Dat laatste heeft ook te maken met het feit dat Zuid-Korea onder de in 2017 aangetreden president Moon militair niet heeft stilgezeten. Moon werd internationaal vooral bekend vanwege zijn toenadering tot Kim Jong-un, wat fraaie beelden opleverde, maar weinig concrete vooruitgang.
Minder bekend is dat hij in diezelfde periode, met name dit jaar, bezig is geweest de Zuid-Koreaanse defensiecapaciteiten een forse update te geven. Zuid-Korea werkt aan betere en verder reikende projectielen. Ook wordt gebouwd aan een modern raketafweersysteem, dat gemodelleerd is naar het zeer effectieve Israëlische ”Iron Dome”. Eerder deze maand testte Zuid-Korea met succes een SLBM, een raket die vanaf een onderzeeër kan worden afgevuurd. Slechts zeven andere landen, alle kernmogendheden, beschikken over deze zeer geavanceerde technologie.
Morele oppepper
Met China zijn de betrekkingen ouderwets goed, al blijft door corona het onderlinge verkeer beperkt tot de uitwisseling van beleefdheden. Eerder deze maand feliciteerde Xi Jinping Kim Jong-un nog met de 73e verjaardag van de Noord-Koreaanse staat en zei de vriendschap tussen beide landen te waarderen.

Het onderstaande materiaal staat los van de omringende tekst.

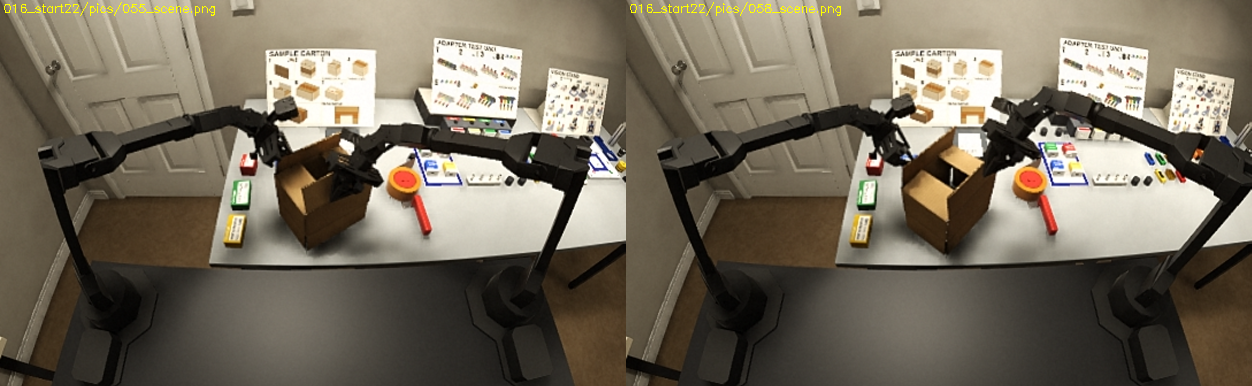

Hoewel Pyongyang er altijd meer internationale betrekkingen en activiteiten op nahoudt dan veel mensen vermoeden, is het niet overdreven om nu van een isolement te spreken. Vanwege het beroerde zorgstelsel ziet Pyongyang zich genoodzaakt het land zo extreem af te grendelen dat het zichzelf eigenlijk nog hardere sancties oplegt dan de Verenigde Naties.
De militaire parades moeten dan ook niet enkel worden gezien als een boodschap aan externe vijanden, maar vooral als morele oppepper voor de eigen bevolking. Gezien de bijna paranoïde angst voor het coronavirus wordt verwacht dat Noord-Korea, het eerste land dat na China zijn grenzen sloot, als laatste weer open zal gaan.